Wednesday, October 17, 2012

Screw Top versus Cork

No one questions that screw top wine closures are handy, particularly when you're at a picnic and forgot to pack a corkscrew. But many wine drinkers do not take them seriously, and I have heard sommeliers (who should know better) claim that wines in screw top bottles are not serious or capable of aging. Stuart Blackwell, senior winemaker at St. Hallett's Barossa winery, takes exception with this view and is very happy that all of his wines--even the highly regarded Old Block Shiraz--are now protected by screw tops.

Blackwell pointed out that 24 percent of the bottles of his excellent 1991 Old Block Shiraz were tainted by bad corks--a very distressing situation for the winemaker as well as the consumer. Most wine drinkers recognize the damp cardboard smell and off flavors of a badly corked wine, but the signs in many corked wines are not that obvious. Some have a vague woody quality; others merely smell and taste stunted, failing to show their expected aromas and flavors. Reputable merchants and wineries will, of course, replace corked bottles, and the problem was so bad in 1991 that Blackwell had to hold back about a third of his production back in order to provide replacement bottles to his customers. He's still searching for bottles, in fact, and buys back bottles whenever he can find them at auction.

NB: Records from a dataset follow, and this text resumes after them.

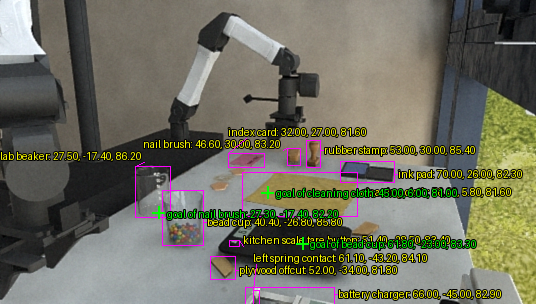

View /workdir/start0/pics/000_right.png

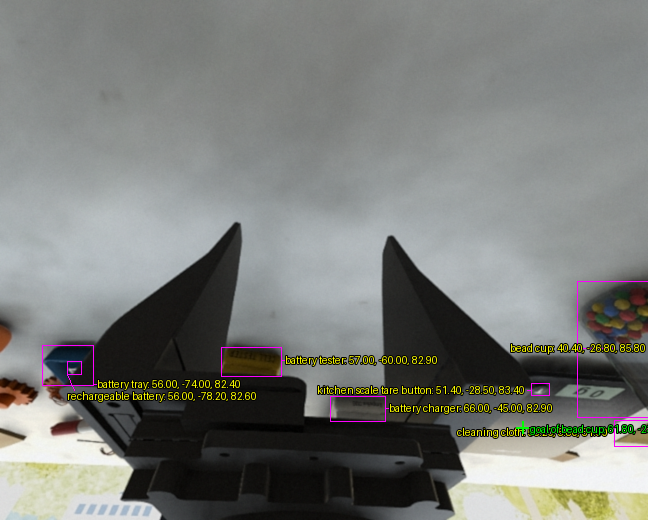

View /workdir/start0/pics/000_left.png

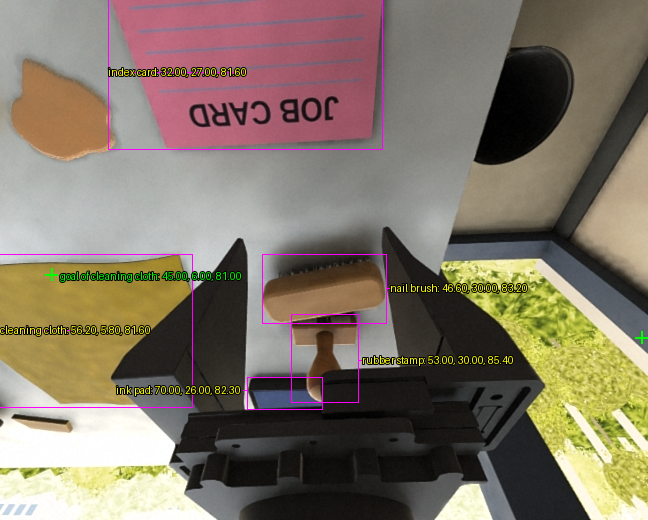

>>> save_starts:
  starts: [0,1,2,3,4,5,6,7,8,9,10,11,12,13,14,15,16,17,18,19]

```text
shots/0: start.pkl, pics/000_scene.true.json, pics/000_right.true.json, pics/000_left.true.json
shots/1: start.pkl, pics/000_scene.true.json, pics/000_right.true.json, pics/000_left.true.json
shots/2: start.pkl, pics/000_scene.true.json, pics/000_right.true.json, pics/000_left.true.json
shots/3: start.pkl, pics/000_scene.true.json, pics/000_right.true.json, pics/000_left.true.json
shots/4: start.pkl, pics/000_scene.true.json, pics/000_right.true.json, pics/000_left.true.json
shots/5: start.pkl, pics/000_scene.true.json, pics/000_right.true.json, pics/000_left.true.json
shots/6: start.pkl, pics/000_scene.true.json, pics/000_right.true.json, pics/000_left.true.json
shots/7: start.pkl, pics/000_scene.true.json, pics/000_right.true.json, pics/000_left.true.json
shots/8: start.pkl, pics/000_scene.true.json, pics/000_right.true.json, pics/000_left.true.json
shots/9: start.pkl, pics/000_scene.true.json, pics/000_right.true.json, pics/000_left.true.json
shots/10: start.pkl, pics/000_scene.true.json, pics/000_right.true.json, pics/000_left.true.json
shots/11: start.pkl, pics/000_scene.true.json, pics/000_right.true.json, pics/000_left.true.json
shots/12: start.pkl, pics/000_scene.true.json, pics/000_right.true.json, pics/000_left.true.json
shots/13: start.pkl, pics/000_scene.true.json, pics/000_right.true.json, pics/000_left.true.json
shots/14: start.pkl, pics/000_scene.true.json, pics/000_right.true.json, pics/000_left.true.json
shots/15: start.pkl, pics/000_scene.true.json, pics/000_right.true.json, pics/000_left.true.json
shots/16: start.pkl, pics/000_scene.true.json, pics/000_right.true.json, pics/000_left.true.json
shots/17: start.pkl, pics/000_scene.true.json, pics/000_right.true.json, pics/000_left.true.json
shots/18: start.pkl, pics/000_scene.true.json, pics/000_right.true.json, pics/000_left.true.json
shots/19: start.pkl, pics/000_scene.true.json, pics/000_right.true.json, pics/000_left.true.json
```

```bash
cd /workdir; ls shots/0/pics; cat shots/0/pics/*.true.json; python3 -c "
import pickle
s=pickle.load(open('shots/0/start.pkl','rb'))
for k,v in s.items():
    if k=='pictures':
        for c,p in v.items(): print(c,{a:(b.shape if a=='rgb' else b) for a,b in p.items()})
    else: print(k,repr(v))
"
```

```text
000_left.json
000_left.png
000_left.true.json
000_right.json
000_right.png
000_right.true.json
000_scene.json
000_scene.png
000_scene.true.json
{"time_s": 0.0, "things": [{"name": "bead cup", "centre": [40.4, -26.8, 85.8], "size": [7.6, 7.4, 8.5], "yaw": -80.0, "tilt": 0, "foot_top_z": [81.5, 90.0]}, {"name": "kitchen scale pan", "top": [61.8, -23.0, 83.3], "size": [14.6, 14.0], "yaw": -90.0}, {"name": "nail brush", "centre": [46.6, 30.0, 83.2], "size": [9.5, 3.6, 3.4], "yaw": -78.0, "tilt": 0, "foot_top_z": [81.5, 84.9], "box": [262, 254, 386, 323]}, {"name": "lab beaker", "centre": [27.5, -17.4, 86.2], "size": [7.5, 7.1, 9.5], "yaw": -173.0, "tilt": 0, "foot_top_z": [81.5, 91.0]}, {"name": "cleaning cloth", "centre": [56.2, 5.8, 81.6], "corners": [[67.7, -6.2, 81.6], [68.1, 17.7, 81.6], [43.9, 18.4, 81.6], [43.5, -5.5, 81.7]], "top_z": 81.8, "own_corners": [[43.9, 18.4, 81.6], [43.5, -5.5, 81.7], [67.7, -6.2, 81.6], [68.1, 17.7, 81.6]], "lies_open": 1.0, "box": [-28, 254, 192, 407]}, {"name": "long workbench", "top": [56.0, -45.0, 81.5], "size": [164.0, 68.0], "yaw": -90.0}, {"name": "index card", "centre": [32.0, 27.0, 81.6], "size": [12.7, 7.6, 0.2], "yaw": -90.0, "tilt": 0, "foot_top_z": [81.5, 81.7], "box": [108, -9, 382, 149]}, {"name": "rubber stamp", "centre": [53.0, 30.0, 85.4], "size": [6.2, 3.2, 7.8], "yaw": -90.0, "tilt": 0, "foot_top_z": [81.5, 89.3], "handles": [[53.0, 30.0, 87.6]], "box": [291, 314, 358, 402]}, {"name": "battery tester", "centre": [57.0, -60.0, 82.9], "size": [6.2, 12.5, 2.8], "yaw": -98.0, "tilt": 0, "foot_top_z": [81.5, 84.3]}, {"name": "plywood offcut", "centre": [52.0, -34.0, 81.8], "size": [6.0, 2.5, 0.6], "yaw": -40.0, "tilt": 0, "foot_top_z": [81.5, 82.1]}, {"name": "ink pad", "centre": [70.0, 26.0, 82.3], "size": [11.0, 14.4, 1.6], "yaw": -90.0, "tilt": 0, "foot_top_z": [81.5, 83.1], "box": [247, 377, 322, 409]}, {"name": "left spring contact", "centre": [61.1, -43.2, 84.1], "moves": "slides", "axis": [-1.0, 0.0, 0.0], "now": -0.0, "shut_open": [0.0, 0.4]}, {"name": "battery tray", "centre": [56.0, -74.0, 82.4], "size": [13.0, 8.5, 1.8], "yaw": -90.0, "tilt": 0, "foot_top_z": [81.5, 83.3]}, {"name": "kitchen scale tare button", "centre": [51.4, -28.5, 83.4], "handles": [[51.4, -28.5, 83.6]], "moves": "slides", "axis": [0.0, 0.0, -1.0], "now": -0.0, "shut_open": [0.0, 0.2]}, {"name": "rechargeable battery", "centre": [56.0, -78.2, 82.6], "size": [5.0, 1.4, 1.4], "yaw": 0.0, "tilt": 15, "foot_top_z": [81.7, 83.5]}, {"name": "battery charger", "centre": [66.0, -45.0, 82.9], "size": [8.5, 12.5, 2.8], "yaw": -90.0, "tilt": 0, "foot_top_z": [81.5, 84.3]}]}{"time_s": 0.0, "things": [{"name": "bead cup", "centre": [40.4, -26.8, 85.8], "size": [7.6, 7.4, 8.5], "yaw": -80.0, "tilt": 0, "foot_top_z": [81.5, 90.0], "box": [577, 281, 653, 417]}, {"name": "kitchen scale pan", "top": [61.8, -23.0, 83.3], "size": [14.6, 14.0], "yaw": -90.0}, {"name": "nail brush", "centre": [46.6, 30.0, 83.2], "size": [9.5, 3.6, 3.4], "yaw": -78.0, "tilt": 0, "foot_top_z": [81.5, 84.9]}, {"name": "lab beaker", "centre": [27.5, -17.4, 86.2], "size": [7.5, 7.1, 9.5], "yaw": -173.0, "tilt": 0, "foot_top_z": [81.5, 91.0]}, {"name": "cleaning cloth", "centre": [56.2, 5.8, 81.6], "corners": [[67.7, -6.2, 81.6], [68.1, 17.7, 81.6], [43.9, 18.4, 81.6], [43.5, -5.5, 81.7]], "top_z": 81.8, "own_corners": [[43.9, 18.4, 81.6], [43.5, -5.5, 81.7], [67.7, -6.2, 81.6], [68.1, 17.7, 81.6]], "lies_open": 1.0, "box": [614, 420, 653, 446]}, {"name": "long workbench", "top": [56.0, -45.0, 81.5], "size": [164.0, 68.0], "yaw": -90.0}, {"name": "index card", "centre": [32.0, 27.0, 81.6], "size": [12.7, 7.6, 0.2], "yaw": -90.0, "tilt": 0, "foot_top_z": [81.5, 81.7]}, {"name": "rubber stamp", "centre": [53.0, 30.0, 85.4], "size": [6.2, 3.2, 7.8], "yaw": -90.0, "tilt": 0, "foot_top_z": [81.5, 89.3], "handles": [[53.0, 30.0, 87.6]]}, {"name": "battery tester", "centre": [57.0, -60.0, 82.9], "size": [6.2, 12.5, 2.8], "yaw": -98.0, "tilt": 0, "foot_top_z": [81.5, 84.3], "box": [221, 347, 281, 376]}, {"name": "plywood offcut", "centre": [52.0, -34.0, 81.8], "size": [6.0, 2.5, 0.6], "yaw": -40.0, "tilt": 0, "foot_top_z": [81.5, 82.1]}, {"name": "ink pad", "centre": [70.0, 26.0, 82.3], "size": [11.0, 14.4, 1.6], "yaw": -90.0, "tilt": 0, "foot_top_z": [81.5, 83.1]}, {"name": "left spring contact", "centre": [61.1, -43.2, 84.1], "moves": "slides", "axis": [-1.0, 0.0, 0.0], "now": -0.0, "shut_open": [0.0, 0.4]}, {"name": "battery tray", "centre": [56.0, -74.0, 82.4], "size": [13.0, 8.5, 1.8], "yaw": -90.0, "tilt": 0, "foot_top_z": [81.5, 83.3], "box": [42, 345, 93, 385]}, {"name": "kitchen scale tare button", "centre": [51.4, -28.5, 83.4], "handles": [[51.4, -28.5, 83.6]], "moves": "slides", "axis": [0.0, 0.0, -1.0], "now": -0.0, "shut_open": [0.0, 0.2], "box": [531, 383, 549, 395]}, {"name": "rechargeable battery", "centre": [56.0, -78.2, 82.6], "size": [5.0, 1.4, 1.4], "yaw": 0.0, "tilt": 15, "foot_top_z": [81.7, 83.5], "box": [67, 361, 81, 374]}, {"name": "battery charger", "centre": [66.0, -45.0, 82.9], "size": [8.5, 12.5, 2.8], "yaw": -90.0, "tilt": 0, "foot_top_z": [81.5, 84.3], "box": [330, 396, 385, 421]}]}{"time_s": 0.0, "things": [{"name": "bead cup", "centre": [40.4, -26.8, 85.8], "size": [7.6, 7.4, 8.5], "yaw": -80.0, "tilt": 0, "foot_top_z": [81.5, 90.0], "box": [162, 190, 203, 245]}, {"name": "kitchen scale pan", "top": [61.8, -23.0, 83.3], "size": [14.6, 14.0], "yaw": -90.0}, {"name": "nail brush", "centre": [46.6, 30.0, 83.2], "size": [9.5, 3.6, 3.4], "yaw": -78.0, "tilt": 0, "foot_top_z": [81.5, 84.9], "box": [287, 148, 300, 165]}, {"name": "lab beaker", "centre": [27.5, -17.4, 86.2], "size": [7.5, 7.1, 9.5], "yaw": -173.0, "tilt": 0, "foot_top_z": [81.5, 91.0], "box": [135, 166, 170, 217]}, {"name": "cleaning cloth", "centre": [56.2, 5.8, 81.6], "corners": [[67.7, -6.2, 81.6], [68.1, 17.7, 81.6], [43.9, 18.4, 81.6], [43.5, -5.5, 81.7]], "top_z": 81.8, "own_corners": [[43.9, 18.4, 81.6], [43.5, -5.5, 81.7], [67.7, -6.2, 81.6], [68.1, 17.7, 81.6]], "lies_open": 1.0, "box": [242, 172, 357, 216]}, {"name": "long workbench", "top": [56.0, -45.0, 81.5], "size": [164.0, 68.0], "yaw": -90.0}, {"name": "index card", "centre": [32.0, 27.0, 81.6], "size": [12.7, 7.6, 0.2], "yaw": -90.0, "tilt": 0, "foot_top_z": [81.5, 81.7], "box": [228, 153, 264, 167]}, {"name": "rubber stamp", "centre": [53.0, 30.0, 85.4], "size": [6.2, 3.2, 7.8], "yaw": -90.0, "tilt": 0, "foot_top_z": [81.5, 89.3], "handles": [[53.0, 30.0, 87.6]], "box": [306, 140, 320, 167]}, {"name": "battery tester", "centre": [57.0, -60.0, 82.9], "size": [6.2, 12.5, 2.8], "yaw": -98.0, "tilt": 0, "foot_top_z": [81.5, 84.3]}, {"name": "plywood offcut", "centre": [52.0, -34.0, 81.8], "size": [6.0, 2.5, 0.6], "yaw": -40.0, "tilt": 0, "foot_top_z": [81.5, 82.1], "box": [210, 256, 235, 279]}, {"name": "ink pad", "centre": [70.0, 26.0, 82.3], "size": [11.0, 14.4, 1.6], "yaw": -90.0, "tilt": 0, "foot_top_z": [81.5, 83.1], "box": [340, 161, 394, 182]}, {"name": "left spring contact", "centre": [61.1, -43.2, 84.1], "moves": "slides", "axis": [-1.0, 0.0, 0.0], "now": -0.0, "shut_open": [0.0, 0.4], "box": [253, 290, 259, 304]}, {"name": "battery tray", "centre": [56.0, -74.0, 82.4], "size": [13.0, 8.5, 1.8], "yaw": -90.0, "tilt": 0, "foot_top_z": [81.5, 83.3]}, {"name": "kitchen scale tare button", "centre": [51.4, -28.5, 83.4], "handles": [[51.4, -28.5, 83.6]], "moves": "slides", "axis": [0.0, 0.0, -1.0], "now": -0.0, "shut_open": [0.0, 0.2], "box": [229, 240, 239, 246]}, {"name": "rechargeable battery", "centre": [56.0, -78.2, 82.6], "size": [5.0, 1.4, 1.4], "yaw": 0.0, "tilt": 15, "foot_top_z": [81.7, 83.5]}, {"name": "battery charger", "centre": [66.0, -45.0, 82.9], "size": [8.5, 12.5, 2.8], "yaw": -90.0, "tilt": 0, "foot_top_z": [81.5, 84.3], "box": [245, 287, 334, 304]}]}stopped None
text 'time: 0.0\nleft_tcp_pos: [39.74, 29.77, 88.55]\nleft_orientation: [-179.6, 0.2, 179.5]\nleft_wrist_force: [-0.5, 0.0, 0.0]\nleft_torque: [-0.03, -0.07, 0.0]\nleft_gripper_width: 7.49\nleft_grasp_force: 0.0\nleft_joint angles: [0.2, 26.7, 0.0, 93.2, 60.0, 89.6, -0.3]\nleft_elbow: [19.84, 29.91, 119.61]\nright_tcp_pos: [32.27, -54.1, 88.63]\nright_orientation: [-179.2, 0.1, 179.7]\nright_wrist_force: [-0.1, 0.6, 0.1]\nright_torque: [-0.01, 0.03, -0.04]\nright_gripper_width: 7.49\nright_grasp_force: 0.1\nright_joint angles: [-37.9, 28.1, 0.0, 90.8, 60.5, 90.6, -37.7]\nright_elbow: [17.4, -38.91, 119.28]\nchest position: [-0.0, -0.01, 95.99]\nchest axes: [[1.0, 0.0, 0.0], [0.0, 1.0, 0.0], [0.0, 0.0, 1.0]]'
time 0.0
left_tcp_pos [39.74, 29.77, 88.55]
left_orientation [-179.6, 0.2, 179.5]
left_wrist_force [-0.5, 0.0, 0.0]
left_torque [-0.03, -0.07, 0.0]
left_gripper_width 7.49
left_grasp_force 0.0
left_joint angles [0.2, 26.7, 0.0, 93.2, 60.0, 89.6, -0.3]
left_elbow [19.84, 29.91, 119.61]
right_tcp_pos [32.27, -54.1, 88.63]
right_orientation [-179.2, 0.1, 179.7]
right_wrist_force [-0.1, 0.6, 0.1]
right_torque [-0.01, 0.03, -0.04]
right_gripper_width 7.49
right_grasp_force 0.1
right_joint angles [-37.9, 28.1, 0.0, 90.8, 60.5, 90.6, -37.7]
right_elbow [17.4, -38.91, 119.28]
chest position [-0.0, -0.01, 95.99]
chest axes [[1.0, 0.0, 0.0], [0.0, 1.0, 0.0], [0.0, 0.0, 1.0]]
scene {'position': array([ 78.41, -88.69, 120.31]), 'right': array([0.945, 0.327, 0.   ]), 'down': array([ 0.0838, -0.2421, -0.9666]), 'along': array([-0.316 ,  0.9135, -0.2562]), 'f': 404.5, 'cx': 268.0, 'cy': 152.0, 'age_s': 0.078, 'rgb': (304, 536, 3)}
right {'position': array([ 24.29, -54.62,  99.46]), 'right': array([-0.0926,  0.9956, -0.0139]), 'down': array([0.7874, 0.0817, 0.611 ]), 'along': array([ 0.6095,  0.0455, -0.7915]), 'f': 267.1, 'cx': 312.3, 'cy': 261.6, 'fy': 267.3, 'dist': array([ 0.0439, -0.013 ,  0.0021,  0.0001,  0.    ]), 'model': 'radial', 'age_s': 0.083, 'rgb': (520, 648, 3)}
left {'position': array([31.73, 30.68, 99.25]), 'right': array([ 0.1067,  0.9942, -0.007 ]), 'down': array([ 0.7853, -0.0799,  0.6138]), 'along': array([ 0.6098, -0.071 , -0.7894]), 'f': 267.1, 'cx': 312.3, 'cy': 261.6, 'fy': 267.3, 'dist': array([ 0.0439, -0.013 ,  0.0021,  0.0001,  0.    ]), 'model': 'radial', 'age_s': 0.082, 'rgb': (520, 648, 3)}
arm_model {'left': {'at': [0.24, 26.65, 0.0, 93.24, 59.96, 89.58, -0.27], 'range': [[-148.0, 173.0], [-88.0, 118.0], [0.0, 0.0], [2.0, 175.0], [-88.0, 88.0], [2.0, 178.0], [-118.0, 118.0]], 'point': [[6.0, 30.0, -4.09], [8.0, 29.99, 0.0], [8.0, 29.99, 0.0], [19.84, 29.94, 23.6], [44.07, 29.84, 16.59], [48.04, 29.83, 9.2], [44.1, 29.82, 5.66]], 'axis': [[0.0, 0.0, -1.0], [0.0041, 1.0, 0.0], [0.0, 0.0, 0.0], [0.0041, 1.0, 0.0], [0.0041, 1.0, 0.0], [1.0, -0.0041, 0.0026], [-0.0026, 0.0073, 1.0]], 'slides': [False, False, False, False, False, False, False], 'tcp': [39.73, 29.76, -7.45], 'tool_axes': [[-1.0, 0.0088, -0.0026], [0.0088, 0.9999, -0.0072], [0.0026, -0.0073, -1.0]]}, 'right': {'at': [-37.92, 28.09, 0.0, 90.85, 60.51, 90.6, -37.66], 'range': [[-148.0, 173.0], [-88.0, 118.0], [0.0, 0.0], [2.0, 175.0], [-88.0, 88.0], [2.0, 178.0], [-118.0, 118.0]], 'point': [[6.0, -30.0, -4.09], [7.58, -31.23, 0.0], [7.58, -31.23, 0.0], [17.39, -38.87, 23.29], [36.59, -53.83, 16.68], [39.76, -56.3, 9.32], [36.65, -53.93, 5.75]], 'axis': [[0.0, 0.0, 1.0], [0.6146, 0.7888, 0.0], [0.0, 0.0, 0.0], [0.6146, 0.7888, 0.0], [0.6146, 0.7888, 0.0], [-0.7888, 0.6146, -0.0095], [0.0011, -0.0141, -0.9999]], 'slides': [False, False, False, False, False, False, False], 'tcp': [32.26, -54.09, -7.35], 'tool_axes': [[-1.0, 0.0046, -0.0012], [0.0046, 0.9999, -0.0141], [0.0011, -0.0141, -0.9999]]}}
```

The advantage of the screw top closure, according to Blackwell, is not just to protect the wine from bad cork smells and flavors but to allow the winemaker more control over the finished product. Good wine always involves an interaction with a small amount of oxygen that is in the space between the wine and the cork or fights it way through the cork, Blackwell said. (The matter of air getting through the cork is a controversial matter, by the way.) In a screw top, no air gets through so Blackwell adds more oxygen to each bottle, and the result is a wine that shows better when it's young but is still capable of aging. He's been using screw tops long enough to be confident of the long-term as well as the short-term results.